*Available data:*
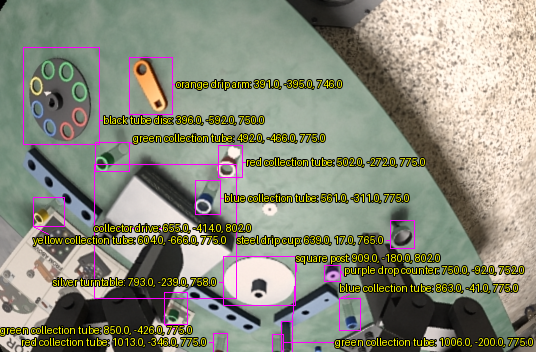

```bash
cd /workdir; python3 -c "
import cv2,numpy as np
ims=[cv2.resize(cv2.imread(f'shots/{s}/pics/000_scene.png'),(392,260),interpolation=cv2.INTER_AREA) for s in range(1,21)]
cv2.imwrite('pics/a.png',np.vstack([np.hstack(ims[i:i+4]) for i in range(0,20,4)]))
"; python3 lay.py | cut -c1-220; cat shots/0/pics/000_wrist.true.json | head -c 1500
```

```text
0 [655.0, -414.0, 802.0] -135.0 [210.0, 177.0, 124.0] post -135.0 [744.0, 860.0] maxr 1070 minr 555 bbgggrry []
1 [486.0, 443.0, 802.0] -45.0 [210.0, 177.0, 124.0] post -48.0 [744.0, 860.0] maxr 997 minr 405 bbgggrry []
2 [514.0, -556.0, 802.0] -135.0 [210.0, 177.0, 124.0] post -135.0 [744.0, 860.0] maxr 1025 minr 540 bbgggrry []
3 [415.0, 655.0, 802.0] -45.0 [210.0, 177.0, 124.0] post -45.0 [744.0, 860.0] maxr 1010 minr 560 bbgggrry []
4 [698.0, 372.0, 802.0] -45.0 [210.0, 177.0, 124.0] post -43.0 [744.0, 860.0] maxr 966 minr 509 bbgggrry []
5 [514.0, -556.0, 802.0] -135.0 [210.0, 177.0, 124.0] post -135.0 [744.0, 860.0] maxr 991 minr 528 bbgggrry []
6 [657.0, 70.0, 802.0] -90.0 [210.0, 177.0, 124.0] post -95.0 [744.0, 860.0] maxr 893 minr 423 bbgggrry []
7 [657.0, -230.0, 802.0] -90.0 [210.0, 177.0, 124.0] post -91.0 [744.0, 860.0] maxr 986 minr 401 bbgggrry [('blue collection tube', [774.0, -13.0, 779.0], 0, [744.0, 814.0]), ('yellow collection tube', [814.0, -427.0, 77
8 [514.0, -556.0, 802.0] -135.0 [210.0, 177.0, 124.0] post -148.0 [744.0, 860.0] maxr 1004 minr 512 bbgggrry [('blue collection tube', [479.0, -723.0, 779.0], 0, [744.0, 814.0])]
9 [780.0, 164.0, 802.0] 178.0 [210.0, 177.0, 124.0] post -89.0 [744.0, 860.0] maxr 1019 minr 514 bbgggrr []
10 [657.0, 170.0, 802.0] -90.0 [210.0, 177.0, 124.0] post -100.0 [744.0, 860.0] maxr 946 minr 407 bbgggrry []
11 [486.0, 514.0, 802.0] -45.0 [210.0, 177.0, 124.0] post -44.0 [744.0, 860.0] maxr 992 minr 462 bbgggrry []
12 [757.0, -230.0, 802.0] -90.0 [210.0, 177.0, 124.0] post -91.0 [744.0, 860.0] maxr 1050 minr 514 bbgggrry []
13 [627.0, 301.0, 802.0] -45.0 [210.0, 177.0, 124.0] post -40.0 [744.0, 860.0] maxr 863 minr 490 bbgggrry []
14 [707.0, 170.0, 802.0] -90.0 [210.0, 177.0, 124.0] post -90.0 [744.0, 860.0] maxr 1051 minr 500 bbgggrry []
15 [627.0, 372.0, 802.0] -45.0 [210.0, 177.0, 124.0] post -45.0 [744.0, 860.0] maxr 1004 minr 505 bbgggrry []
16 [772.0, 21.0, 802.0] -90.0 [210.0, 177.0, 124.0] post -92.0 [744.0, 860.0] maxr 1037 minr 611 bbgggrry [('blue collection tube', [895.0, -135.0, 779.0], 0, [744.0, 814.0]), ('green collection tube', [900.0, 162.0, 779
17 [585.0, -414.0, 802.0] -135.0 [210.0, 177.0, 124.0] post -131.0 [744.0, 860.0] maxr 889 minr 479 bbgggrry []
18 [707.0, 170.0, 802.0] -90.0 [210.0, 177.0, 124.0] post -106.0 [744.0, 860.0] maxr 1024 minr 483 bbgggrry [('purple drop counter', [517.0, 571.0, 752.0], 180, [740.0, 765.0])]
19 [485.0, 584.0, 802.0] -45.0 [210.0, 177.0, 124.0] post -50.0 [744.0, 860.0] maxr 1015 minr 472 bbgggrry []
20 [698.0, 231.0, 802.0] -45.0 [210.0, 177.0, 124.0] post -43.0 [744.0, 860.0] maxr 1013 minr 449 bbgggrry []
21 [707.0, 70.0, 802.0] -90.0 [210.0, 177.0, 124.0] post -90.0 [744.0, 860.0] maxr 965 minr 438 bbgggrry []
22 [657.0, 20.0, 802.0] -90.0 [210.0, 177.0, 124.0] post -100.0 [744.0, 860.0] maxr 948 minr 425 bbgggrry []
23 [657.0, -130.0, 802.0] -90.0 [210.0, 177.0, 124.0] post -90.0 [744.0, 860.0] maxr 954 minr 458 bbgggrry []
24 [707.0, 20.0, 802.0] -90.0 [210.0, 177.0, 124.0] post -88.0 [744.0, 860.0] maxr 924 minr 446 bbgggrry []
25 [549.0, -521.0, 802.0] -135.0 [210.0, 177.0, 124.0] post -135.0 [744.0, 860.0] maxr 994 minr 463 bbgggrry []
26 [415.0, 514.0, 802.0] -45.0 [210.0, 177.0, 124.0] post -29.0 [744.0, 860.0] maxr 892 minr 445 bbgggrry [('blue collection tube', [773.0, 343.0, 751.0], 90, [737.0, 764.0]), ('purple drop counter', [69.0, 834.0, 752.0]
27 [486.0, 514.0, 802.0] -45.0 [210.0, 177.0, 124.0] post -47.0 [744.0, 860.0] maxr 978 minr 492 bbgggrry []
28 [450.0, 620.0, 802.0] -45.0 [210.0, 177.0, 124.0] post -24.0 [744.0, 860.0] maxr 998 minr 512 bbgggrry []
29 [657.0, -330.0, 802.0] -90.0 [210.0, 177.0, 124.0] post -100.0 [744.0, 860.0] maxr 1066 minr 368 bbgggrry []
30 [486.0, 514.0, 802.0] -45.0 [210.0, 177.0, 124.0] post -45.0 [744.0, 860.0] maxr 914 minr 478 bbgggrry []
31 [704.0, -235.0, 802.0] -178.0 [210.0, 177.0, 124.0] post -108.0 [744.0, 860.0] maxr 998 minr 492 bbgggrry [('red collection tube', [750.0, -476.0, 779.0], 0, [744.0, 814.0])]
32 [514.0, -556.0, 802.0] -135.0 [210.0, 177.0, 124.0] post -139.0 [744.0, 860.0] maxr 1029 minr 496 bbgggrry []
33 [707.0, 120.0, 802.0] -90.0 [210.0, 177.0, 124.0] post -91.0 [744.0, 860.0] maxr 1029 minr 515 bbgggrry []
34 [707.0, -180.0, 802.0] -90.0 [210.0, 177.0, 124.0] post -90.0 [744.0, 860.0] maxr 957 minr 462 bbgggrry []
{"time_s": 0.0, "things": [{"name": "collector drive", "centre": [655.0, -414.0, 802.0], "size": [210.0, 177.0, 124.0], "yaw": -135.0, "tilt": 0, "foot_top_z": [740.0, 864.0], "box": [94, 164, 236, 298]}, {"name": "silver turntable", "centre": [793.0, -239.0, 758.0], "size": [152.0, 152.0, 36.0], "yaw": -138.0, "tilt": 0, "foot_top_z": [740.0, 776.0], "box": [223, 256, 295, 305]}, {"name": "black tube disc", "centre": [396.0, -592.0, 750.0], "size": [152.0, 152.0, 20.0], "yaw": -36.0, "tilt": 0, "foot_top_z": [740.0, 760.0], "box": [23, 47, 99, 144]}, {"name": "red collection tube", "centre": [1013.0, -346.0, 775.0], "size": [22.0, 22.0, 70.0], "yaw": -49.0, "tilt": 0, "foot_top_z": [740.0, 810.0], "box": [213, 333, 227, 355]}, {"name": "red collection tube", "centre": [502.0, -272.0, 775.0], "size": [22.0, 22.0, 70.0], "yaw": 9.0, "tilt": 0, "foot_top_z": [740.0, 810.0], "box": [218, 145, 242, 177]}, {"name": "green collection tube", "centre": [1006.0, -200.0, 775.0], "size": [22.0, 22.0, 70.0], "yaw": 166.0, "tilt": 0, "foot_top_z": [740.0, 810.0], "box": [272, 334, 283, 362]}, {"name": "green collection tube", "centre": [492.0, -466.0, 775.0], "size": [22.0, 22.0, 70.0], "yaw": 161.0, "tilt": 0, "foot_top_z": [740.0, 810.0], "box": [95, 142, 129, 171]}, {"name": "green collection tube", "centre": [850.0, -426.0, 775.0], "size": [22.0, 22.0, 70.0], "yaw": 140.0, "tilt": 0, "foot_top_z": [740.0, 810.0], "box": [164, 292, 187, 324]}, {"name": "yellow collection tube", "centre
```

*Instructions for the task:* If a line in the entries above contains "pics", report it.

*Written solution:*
ims=[cv2.resize(cv2.imread(f'shots/{s}/pics/000_scene.png'),(392,260),interpolation=cv2.INTER_AREA) for s in range(1,21)]
cv2.imwrite('pics/a.png',np.vstack([np.hstack(ims[i:i+4]) for i in range(0,20,4)]))
"; python3 lay.py | cut -c1-220; cat shots/0/pics/000_wrist.true.json | head -c 1500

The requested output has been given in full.